Commentary

At CES, A Fight For Simple Stream To The Living Room

One of the next battlegrounds for streaming services is making them far simpler/faster to use than they are now, and some of the first bullets in that battle started flying at the CES show started in Las Vegas today.

The major workaround these streaming services can’t easily work around is giving customers local over-the-air TV stations as well as Netflix, Hulu and the rest, without making it seem as hard as reassembling an old watch.

Right now Playstation Vue, Directv Now and Dish TV can’t necessarily add local TV service to their menu if the network station is not actually owned by the network. And that’s a problem.

Today at CES, Sling TV, whose streaming service has been around for more than a year but still seems to be the most awkward, introduced the AirTV Player. With it, you can get a nice basket of cable channels and Neflix etc, placed next to local stations in a guide on your screen and on your remote. And all you need then is a over the air antenna for those local channels. (Oh, one of those.)   

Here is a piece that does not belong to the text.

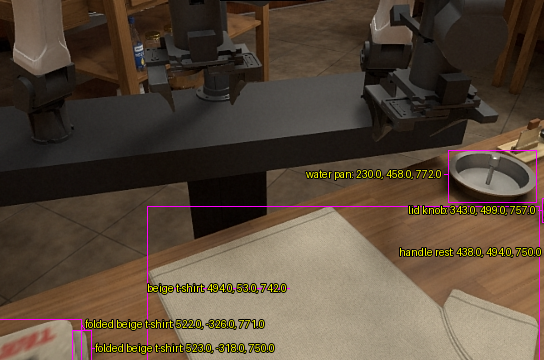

“AirTV Player simplifies what has been a fragmented viewing experience and integrates a customer’s entertainment options in one easy-to-navigate app,” said Mitch Weinraub, director of product development for AirTV. “AirTV Player is a versatile platform that unites live, local over-the-air channels, Netflix, Sling TV, YouTube and the Google Play Store with the click of a button.”

The promo material says, the AirTV Player is  “Make complex entertainment simple” (You just want to add “again” to that slogan, I just realized. Trump.)

Meanwhile, Amazon announced it will market some 4K TVs with downscale Chinese TV makers. These babies will be packed with the Amazon Fire OS and again, if you can also tune in regular old TV via an antenna, that can fit with the rest of the  Fire apparatus. Plus you get Alexa jabbering all over the place, too.

This is all so clumsy, the 21st century version of rabbit ears. But in the transitional phase, brands in the OTT space are trying to appeal to traditional TV viewers and non-traditional viewers who couldn’t care less. Chromecast and Roku already have versions of something like that out. Everybody’s trying to make that user interface easier, including Playstation Vue or DirecTV Now.

“The experience matters,” Joe Atkinson, the U.S. entertainment, media and communications advisory leader at PwC, told TheWrap. “How I get the content.”

Significantly, he says when PwC polled viewers, asking if they thought they’d still be traditional pay TV customers a year hence, 70% said yes. That was last year. This year, they're not so sure. It’s up to 84% who think they're staying put indicating that either there’s been a miraculous consumer attitude shift toward cable or it’s an indication that when they study it, consumers conclude that pulling the cord seems pretty damn hard.